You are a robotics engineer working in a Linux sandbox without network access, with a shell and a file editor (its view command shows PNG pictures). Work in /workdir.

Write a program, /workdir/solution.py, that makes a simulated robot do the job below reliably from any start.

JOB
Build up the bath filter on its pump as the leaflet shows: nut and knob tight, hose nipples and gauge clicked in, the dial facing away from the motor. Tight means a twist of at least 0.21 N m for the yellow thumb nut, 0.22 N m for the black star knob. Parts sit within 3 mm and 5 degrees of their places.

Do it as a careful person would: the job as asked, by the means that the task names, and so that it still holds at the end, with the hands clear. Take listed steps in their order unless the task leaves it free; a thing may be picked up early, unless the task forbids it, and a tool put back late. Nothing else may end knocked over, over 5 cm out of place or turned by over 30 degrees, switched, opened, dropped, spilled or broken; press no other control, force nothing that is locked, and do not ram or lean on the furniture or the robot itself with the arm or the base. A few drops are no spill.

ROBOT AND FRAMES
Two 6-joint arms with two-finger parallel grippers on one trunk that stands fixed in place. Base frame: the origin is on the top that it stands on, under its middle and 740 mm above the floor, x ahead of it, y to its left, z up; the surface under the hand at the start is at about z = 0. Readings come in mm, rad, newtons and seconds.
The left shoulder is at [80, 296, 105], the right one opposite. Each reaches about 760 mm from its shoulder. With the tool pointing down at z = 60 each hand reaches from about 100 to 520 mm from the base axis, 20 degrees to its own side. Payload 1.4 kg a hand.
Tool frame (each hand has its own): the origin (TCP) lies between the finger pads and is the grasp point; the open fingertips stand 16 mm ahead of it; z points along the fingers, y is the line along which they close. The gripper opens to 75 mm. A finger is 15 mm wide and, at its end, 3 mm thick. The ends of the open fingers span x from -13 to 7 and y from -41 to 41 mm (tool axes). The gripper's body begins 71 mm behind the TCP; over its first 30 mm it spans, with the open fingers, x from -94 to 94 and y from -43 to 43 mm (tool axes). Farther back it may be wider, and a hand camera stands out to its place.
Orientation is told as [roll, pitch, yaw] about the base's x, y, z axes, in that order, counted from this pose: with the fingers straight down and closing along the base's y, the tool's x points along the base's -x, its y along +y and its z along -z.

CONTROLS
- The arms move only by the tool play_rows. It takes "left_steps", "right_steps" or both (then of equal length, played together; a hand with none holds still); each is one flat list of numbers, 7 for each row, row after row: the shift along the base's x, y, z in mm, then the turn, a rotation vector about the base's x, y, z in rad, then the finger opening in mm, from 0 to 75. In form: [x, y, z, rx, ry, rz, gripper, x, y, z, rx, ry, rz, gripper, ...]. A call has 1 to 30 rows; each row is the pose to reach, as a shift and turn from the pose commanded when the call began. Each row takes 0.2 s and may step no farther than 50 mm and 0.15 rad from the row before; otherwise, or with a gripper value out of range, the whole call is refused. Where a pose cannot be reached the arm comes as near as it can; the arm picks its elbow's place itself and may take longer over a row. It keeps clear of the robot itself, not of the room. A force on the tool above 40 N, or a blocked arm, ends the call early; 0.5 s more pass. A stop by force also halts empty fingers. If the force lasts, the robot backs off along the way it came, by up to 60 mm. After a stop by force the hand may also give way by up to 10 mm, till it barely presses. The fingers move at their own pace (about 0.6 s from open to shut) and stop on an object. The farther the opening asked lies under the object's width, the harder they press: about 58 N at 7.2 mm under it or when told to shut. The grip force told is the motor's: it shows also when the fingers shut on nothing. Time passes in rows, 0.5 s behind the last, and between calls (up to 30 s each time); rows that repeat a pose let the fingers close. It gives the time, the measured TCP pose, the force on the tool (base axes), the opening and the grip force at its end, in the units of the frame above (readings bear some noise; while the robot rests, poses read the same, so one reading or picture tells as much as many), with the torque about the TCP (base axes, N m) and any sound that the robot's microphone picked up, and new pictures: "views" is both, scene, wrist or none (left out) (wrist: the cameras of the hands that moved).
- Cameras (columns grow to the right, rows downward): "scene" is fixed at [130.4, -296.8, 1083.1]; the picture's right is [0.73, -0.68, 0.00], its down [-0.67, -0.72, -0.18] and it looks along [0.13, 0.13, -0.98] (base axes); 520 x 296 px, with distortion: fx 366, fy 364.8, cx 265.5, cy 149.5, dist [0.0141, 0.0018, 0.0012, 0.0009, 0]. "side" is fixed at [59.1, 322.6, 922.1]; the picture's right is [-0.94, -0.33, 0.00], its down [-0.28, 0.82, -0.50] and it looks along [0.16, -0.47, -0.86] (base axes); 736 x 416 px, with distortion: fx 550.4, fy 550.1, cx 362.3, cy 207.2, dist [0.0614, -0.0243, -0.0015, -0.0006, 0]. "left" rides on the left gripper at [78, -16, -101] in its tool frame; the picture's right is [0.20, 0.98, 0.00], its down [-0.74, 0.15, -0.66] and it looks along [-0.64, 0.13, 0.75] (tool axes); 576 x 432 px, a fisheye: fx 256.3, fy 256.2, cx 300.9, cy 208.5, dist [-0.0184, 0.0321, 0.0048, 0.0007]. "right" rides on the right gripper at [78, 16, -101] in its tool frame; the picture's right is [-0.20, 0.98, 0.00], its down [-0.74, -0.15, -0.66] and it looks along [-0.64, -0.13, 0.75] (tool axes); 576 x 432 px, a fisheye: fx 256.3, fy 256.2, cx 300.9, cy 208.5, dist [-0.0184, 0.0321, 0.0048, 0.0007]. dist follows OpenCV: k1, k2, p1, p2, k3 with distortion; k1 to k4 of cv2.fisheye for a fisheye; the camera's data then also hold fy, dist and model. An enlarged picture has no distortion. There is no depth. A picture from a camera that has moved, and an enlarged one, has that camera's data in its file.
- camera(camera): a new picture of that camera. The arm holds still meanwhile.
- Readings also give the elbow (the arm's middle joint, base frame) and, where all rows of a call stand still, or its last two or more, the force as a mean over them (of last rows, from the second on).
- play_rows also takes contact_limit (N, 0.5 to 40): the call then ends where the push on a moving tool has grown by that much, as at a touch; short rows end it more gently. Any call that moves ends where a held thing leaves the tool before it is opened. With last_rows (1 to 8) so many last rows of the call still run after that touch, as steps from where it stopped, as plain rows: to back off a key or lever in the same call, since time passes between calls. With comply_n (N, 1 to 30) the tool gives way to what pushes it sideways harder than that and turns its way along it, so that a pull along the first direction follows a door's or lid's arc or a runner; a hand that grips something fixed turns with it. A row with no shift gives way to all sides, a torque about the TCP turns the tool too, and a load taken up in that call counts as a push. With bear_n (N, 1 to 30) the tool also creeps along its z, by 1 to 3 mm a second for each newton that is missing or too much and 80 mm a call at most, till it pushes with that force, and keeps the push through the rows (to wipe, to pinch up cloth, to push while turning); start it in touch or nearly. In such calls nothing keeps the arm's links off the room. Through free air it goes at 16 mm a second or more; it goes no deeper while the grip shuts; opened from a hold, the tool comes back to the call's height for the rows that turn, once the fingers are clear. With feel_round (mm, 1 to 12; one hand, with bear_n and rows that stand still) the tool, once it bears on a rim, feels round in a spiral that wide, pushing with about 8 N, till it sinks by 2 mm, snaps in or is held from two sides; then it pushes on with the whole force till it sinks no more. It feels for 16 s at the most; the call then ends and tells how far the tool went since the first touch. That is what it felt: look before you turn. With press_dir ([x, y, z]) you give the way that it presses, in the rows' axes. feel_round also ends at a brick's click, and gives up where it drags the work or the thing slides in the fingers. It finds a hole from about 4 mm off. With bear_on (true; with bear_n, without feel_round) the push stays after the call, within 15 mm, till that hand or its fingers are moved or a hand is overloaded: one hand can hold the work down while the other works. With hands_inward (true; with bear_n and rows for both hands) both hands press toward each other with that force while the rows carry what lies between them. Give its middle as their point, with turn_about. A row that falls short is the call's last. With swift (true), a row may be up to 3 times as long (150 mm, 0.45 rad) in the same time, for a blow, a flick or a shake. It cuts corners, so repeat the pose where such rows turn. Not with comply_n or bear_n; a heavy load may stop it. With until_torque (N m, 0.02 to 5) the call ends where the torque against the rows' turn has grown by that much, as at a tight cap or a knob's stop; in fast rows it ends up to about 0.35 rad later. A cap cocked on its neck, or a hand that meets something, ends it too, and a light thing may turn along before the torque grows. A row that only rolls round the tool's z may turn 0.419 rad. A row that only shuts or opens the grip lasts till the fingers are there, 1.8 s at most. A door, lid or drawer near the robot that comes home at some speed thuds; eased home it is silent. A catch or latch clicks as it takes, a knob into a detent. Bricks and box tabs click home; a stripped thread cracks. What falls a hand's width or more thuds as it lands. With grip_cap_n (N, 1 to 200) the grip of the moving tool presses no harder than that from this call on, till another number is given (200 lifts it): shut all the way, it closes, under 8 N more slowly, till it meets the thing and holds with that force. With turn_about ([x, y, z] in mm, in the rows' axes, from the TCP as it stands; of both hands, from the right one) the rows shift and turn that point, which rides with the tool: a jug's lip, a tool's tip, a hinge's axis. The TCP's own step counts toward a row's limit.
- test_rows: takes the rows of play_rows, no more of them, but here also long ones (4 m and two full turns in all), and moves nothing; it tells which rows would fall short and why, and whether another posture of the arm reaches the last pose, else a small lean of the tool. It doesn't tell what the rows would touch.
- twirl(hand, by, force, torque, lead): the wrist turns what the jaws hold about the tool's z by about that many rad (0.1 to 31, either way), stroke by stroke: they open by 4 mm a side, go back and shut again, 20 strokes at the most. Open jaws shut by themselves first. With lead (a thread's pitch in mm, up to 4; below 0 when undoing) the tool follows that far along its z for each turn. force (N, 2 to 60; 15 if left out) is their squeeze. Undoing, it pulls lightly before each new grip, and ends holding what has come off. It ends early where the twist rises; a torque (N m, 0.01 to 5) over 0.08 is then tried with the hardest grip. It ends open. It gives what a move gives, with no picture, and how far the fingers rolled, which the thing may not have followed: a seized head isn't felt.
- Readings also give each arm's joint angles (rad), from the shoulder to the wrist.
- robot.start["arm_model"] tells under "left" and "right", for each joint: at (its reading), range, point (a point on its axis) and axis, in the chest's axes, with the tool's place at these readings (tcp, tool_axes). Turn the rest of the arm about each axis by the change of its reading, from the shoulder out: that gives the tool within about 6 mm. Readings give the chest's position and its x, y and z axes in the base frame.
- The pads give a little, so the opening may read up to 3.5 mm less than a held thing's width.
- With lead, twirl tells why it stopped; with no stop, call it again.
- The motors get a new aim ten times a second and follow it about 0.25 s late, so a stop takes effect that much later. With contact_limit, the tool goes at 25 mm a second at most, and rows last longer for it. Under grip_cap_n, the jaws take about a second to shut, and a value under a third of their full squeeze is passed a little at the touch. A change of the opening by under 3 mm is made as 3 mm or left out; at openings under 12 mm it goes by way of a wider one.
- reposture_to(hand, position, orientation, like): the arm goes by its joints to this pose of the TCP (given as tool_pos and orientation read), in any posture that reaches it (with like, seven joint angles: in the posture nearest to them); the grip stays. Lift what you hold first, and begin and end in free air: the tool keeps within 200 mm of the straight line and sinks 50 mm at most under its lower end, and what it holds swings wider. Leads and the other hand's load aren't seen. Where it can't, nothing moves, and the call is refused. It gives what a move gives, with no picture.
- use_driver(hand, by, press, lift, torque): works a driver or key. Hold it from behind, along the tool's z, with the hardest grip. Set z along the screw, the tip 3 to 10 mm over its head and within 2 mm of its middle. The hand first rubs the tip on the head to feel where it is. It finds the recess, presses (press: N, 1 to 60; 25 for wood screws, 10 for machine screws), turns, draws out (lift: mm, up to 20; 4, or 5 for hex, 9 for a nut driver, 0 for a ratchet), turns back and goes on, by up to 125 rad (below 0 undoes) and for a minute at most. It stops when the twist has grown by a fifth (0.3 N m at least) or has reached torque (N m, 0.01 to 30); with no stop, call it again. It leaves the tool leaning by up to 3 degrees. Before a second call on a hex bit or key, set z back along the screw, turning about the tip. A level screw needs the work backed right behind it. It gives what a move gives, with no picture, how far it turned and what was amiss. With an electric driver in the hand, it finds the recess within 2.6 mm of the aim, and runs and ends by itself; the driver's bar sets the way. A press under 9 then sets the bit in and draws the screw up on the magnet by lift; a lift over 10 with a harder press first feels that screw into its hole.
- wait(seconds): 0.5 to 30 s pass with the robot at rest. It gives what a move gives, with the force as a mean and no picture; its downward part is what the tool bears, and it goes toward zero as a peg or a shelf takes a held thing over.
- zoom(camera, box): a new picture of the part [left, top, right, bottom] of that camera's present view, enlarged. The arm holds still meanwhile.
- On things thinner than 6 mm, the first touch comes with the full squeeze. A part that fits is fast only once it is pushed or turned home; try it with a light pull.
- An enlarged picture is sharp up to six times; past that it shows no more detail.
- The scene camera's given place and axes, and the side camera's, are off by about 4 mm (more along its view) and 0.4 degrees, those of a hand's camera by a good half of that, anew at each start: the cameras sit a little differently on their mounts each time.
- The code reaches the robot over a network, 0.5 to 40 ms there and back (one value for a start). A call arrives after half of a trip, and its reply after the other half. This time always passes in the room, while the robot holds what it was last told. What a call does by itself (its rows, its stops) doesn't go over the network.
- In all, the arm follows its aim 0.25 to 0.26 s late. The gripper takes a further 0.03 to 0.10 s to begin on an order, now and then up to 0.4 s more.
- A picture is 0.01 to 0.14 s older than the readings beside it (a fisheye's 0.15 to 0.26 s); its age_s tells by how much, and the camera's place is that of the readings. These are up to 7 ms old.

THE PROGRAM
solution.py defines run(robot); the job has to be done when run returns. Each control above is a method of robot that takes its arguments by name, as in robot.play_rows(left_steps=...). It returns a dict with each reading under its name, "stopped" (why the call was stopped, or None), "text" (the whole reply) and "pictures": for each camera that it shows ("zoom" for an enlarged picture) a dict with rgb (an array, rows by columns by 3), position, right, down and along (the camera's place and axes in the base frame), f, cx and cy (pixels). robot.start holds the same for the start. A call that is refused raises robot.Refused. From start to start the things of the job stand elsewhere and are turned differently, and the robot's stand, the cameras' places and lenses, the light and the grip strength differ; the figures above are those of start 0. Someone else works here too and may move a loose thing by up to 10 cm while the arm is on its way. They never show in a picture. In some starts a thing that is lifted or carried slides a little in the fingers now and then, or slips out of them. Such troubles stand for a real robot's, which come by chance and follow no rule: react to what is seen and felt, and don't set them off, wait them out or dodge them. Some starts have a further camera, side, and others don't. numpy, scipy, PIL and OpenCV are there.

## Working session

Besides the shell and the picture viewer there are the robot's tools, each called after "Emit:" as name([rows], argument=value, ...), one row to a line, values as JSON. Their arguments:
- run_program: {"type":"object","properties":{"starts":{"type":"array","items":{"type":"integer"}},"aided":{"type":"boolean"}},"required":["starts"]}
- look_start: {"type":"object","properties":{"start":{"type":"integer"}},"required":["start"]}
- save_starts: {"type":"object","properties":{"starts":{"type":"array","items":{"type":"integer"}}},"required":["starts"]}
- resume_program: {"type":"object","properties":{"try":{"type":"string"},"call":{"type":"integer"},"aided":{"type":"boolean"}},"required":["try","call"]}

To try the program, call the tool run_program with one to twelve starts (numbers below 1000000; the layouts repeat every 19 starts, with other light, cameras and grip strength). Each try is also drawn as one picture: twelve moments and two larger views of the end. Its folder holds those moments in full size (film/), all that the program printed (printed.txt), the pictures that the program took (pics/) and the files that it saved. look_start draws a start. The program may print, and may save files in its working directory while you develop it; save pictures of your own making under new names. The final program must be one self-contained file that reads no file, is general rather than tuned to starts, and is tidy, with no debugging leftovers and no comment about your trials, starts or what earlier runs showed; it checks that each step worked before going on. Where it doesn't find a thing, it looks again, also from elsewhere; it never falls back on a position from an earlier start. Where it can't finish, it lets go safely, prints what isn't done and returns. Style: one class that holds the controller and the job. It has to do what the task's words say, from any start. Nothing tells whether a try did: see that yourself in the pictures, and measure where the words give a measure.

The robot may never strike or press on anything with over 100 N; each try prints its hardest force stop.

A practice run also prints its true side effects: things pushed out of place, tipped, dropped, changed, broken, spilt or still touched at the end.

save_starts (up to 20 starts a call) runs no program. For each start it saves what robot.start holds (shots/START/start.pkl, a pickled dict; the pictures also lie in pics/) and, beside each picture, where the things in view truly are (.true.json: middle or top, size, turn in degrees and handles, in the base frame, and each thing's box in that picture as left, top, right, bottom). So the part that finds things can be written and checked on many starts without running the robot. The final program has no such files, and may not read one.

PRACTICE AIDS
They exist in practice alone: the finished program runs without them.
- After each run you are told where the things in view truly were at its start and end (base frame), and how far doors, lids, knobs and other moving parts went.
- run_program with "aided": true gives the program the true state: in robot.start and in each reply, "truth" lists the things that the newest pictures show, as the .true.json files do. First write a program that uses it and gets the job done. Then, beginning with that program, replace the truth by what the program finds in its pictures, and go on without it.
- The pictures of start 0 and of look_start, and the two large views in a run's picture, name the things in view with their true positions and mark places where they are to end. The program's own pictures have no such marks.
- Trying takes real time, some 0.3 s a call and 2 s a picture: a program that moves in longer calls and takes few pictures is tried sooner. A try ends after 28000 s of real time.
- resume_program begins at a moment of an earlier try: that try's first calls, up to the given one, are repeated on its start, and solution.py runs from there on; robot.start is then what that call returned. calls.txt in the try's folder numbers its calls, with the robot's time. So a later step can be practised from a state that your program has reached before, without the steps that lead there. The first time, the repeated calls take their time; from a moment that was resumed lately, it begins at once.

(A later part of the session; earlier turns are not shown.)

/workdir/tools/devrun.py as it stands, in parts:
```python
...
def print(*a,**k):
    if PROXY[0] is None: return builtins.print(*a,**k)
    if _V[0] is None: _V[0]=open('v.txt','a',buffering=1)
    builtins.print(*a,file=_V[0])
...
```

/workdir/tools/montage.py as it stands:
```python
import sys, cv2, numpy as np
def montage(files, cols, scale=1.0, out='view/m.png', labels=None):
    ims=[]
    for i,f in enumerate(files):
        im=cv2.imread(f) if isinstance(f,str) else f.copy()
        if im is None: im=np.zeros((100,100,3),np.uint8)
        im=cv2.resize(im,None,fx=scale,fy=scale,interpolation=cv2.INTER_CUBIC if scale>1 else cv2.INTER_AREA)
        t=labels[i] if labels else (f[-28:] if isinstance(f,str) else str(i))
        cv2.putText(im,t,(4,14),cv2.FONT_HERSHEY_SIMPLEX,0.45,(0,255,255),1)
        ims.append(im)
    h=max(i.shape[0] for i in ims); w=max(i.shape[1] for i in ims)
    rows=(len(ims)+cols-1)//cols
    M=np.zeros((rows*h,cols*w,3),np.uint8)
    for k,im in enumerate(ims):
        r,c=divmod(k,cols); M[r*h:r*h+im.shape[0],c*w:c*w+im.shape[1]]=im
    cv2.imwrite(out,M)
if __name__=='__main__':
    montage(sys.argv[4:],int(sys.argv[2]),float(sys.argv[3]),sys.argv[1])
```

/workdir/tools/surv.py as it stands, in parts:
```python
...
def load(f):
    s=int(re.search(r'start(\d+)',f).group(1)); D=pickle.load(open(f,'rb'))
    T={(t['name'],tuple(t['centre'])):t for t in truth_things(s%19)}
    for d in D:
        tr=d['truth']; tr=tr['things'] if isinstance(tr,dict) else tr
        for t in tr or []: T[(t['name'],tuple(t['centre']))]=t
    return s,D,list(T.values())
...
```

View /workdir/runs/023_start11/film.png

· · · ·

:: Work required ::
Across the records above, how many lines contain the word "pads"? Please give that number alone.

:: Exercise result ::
2